The couple have had a lot to deal with over the years. Edna has diabetes and has to inject insulin twice a day. She has had a few really bad falls that involved head injury.

John says,

‘The first time it happened was 20 years ago. We were on holiday and she tripped and fell backwards hitting her head on the kerb, and another time she was on the bus when it stopped suddenly and she ended up with brain damage.’

Edna began having dementia symptoms two years ago.

She says,

‘I would go out and think, “I don’t know where I am,” or would wake up in the morning and think, “What am I supposed to be doing today?” I got very frightened.’

Although initially diagnosed with bipolar disorder because of her extreme mood swings, hospital tests revealed Alzheimer’s.

She admits,

‘Although I knew something wasn’t right it still came as a shock.’

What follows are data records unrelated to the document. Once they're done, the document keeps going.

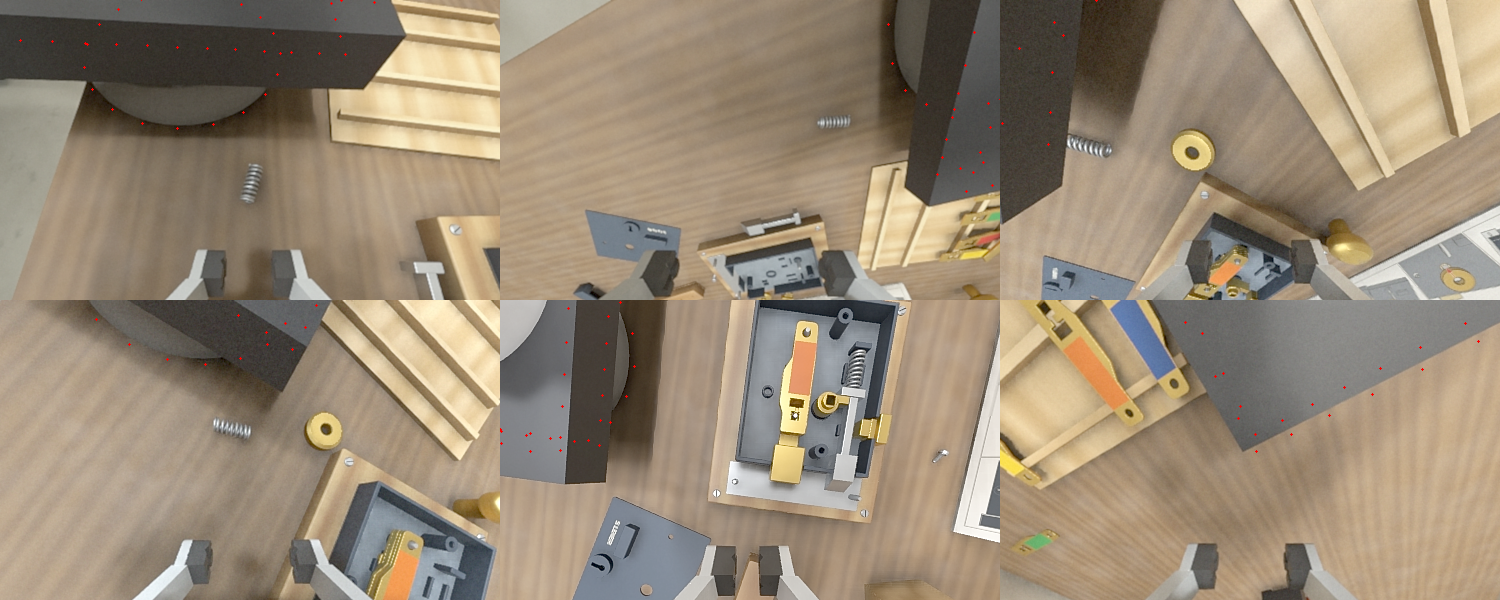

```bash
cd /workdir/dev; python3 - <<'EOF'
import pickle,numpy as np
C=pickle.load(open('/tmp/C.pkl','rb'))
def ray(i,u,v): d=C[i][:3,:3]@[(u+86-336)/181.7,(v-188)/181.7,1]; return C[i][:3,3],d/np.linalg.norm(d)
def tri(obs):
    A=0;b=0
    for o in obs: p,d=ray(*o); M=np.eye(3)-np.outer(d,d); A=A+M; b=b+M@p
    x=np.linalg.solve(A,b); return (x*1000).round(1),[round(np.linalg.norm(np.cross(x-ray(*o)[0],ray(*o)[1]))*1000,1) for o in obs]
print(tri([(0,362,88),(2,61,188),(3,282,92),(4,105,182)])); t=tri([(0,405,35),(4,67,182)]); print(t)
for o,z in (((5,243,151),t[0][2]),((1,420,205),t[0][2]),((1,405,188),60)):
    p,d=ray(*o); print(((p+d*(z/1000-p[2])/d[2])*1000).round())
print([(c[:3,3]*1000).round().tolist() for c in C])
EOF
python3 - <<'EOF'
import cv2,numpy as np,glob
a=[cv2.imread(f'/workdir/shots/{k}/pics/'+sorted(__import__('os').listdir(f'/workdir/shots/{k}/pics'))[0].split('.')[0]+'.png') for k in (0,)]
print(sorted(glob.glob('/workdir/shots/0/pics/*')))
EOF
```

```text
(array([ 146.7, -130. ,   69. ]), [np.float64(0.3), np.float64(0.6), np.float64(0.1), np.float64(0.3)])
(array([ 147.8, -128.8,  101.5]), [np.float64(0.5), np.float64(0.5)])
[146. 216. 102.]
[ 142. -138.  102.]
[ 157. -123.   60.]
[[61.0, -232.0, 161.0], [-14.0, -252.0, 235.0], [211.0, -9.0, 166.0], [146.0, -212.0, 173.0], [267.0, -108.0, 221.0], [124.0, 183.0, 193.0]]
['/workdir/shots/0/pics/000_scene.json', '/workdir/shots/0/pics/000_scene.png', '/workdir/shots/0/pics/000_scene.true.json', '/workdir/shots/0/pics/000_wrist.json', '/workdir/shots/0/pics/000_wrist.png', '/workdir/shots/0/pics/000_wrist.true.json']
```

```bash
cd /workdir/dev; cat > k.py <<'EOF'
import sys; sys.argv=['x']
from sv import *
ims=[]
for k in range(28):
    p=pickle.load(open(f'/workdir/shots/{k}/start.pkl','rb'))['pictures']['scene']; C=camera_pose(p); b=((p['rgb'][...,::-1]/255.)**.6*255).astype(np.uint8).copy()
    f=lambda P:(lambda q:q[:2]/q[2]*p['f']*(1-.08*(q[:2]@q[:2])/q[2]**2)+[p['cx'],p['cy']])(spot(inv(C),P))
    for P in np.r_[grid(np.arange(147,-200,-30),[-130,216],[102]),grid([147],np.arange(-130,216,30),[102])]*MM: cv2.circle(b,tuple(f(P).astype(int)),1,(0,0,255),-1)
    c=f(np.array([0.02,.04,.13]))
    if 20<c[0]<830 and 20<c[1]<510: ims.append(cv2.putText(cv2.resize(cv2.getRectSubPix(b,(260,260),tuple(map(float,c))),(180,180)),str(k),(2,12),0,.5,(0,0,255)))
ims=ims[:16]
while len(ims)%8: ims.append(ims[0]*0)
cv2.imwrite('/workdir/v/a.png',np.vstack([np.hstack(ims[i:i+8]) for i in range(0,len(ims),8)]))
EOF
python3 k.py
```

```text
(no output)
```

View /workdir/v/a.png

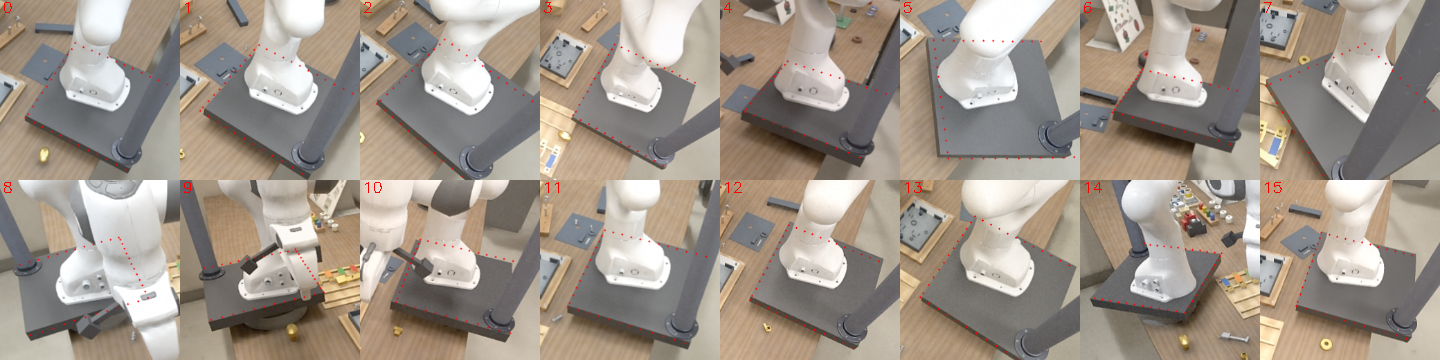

Edna is slim, elegantly dressed and beautifully made-up, and she speaks with eloquence and intelligence. It is clear that she does all she can to keep her mind active.

‘I love to read but not novels. I like non-fiction because you learn things. I am very good at Scrabble and I’m always doing crosswords. I just like words.’

Close as ever

Dedicated to her family, Edna speaks with pride of the achievements of her son and two grandchildren. She is as close as ever to the man she married the day before her 21st birthday.

When talking about the difficult times in her life, including the accident last year that left her immobile, Edna becomes visibly upset and John is at her side in a flash cupping her face tenderly.

‘It’s OK Ed. We’ll stop now, yes? That’s enough now.’

He adds,

‘You know we had a lot of good friends around here who would have helped us but they’ve all died. We sure could do with them now.’

The couple may be missing their friends in their later years, but they are not alone while they have the home support team watching out for them. The service is indispensable and John sums up its value simply.

‘It gives you peace of mind. It means I can go out and not worry. I couldn’t do without it now.’